Sensory Motor Performance Program, Shirley Ryan AbilityLab, Chicago, United States; Kay Mounting Service Ltd, London, United Kingdom.
Department of Physical Medicine and Rehabilitation, University of Texas Health Science Center at Houston, Houston, United States; TIRR Memorial Hermann Research Center, Houston, TX, United States.
Comput Biol Med. 2019 Mar;106:65-70. doi: 10.1016/j.compbiomed.2019.01.007. Epub 2019 Jan 14.

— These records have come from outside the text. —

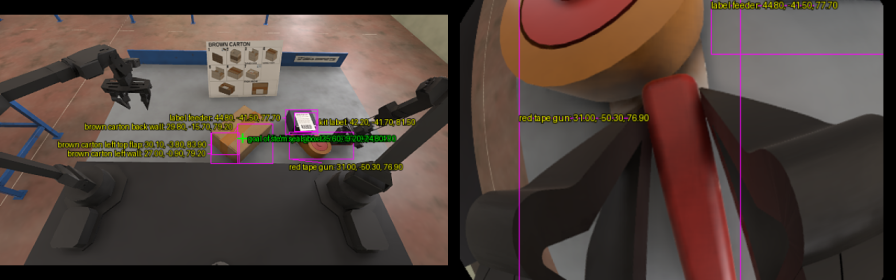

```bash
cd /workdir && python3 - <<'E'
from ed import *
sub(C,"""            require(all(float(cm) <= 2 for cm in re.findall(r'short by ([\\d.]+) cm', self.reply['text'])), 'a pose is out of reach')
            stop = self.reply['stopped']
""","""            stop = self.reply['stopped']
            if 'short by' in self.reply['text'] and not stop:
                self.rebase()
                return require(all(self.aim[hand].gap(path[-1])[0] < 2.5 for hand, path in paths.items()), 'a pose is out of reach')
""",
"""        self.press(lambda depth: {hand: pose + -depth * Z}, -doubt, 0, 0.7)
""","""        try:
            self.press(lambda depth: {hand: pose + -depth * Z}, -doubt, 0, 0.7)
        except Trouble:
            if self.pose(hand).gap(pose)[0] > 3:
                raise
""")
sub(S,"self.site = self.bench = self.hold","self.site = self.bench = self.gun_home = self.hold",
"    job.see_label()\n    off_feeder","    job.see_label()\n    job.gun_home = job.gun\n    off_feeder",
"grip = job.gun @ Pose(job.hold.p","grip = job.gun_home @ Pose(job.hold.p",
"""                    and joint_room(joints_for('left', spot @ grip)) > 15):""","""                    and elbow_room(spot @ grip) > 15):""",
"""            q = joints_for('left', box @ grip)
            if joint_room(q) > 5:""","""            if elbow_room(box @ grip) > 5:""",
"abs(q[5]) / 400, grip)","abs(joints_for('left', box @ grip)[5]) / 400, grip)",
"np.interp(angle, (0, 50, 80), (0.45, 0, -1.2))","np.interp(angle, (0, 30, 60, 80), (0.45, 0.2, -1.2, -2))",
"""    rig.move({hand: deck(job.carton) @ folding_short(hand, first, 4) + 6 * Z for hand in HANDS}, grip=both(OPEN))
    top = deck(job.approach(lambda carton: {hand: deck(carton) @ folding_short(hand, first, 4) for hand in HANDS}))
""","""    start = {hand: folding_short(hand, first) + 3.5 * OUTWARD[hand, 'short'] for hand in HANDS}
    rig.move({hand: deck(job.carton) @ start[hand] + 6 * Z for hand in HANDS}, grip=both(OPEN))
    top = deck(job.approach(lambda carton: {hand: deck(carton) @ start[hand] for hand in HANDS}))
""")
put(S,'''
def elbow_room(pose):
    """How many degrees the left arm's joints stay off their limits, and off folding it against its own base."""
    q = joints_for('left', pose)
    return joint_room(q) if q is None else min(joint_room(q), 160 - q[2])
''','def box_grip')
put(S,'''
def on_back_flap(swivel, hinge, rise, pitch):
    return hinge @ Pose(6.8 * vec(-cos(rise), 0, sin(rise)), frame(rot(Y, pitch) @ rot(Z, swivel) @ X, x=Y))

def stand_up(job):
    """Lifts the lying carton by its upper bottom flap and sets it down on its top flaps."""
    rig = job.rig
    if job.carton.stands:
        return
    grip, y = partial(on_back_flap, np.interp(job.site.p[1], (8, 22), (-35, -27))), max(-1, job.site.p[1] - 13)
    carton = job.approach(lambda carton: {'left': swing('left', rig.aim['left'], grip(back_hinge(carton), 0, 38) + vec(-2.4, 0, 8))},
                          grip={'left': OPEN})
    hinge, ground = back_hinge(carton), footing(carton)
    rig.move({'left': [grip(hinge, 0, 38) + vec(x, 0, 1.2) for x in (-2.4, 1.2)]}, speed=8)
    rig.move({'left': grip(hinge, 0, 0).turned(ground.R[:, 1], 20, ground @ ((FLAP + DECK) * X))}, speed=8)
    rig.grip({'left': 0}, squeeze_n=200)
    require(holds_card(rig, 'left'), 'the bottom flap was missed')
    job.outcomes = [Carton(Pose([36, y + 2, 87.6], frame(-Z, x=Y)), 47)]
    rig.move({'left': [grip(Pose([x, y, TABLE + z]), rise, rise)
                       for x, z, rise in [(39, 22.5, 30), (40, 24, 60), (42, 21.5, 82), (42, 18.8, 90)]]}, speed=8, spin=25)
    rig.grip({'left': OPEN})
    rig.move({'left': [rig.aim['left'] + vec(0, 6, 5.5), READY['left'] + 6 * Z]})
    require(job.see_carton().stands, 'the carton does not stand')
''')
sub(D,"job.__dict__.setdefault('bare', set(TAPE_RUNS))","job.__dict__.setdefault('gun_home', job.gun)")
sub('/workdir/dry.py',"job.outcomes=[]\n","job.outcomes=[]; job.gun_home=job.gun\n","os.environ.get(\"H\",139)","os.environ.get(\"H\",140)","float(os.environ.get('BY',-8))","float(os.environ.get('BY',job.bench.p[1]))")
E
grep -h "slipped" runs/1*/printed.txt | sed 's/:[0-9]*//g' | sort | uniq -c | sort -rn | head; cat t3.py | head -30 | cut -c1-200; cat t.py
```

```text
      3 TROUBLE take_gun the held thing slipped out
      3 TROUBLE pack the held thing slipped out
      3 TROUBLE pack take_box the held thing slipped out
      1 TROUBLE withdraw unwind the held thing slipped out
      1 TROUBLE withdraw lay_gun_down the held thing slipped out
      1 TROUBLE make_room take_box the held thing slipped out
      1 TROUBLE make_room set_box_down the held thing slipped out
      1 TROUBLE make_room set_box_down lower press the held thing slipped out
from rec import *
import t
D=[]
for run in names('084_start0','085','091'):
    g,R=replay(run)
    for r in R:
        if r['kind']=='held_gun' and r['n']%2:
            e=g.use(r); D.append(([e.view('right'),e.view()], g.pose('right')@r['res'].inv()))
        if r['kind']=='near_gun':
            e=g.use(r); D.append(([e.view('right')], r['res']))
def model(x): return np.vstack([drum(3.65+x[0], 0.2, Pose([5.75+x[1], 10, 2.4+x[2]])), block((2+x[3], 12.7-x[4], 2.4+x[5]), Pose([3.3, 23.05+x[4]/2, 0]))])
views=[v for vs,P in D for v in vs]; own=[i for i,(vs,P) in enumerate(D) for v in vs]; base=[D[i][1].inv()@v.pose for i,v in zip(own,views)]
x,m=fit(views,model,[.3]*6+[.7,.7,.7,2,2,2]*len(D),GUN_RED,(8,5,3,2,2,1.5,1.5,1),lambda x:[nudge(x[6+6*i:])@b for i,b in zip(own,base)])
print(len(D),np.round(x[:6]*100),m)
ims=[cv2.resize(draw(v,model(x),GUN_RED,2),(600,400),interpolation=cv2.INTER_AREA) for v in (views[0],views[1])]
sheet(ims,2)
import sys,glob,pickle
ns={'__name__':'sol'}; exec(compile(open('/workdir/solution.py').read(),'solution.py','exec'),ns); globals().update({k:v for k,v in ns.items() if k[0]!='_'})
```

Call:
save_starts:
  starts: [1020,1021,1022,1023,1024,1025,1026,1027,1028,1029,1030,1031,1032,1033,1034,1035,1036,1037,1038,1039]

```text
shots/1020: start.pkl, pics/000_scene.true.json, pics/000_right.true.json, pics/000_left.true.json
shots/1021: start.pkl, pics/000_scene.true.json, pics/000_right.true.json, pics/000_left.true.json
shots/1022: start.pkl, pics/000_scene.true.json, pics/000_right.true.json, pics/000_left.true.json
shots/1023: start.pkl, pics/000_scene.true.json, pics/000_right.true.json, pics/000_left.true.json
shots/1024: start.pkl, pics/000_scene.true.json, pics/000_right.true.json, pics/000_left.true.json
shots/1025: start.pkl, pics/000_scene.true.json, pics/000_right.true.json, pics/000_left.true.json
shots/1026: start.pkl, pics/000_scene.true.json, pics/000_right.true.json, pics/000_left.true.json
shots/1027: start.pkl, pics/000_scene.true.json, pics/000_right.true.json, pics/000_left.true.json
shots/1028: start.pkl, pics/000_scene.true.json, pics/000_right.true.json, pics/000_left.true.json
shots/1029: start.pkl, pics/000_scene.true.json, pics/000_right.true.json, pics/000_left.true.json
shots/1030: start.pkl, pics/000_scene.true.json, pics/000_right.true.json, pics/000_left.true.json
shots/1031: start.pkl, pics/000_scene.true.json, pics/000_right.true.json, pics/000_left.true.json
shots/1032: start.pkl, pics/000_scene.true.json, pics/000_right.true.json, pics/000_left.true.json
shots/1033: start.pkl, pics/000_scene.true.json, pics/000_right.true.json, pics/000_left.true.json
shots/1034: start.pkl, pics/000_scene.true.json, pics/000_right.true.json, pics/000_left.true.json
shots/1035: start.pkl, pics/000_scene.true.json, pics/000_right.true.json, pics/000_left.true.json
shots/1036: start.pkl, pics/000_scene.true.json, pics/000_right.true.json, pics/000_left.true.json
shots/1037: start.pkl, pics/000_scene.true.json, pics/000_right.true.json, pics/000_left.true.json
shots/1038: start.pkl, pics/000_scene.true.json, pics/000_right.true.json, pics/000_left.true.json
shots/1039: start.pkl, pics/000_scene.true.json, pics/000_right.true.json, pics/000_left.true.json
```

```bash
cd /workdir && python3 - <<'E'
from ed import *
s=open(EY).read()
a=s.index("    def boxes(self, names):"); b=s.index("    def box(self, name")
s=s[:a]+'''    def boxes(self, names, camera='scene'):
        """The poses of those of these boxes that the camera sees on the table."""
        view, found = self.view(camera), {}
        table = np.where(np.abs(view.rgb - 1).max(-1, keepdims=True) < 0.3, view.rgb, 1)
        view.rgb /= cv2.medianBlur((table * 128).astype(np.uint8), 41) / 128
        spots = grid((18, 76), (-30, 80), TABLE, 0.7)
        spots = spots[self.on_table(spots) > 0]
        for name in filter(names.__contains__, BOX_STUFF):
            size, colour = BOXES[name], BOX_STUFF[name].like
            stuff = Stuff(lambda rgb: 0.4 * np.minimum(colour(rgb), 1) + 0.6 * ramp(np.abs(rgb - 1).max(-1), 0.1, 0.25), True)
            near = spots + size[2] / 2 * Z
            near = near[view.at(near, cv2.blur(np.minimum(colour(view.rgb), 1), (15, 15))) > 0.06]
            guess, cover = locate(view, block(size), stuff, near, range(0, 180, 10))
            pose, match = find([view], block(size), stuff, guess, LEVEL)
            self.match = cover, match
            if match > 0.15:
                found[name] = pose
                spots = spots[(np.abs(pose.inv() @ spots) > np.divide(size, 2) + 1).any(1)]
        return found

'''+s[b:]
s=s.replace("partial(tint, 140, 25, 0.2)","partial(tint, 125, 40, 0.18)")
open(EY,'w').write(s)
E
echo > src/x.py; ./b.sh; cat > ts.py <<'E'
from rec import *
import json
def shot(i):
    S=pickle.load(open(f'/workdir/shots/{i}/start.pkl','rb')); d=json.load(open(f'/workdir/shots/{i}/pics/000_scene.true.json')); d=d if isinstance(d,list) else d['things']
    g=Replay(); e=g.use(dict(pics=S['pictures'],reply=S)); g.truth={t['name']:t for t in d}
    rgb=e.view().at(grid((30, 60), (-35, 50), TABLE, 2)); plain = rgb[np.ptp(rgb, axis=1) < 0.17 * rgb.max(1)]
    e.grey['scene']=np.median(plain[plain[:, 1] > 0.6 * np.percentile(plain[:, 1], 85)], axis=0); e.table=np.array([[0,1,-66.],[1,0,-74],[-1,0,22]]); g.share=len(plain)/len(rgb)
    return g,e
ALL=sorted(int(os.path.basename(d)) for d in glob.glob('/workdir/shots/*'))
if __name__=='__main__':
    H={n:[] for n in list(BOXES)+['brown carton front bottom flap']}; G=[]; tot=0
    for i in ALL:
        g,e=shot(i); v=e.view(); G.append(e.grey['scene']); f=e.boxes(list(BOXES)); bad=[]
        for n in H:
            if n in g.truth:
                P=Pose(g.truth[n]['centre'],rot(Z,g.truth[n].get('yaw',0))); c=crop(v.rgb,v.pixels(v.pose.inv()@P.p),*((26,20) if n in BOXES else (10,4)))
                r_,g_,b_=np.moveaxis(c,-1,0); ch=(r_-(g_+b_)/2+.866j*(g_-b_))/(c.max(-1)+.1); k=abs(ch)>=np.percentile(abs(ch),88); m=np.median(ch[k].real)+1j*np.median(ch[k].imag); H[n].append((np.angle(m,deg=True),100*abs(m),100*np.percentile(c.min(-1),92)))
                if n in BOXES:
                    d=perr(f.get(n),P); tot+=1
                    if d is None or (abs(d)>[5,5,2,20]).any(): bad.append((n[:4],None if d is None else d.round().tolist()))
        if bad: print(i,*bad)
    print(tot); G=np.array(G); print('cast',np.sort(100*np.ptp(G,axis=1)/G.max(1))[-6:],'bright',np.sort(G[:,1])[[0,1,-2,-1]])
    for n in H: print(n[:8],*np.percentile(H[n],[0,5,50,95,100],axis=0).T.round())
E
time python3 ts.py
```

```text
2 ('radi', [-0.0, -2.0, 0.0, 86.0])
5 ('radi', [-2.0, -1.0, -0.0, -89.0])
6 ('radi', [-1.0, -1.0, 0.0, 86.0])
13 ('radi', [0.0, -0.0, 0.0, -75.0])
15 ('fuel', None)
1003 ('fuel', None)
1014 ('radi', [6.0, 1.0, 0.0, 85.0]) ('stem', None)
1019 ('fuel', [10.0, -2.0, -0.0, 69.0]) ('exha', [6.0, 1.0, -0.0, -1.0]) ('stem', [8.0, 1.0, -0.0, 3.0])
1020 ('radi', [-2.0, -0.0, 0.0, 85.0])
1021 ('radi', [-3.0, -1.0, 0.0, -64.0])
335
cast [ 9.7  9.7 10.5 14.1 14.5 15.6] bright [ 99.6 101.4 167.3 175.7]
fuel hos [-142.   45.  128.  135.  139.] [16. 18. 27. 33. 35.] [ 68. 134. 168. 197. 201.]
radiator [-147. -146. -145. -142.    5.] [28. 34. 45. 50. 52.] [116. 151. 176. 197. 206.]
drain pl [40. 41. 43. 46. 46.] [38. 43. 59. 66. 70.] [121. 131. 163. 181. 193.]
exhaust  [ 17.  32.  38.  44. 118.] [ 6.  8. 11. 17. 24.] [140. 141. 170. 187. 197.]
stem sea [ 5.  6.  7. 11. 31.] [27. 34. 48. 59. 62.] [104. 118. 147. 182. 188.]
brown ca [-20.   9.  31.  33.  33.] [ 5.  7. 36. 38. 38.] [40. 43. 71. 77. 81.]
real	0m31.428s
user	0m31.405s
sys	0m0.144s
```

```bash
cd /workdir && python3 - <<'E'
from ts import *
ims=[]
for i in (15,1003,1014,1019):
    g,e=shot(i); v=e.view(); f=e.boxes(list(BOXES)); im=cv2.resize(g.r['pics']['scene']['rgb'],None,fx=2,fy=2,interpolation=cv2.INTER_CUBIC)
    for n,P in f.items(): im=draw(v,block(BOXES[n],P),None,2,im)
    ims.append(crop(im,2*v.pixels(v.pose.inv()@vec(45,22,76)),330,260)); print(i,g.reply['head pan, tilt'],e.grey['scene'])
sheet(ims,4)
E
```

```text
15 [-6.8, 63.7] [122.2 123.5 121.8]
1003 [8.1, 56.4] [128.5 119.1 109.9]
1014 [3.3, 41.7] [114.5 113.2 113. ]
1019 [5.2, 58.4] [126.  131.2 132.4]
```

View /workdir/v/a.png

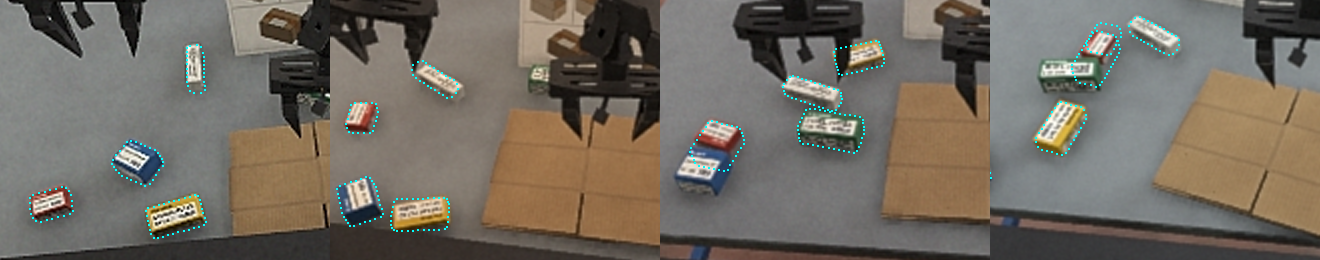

With the aim of developing a flexible and reliable procedure for superficial muscle innervation zone (IZ) localization, we proposed a method to estimate IZ location using surface electromyogram (EMG) based on robust linear regression. Regression lines were used to model the bidirectional propagation pattern of a single motor unit action potential (MUAP) and visualize the trajectory of the MUAP propagation. IZ localization was performed by identifying the origin of the bidirectional MUAP propagation. Robust linear regression and MUAP peak detection, combined with propagation phase reversal identification, may provide an efficient way to estimate IZ location. Our method offers high resolution in locating IZs based on simulation studies and experimental tests. Furthermore, our method is flexible and may also be applied using a relatively small number of EMG channels. A comparative study of the proposed method with the cross-correlation method for IZ localization was conducted. The results obtained with simulated MUAPs and measured spontaneous MUAPs in the biceps brachii muscle in six subjects (four males and two females, 57 ± 10 years old) with amyotrophic lateral sclerosis (ALS). Our method achieved estimation performance comparable to that obtained by using the cross-correlation method but with higher resolution. This study provides an accurate and practical method to estimate IZ location.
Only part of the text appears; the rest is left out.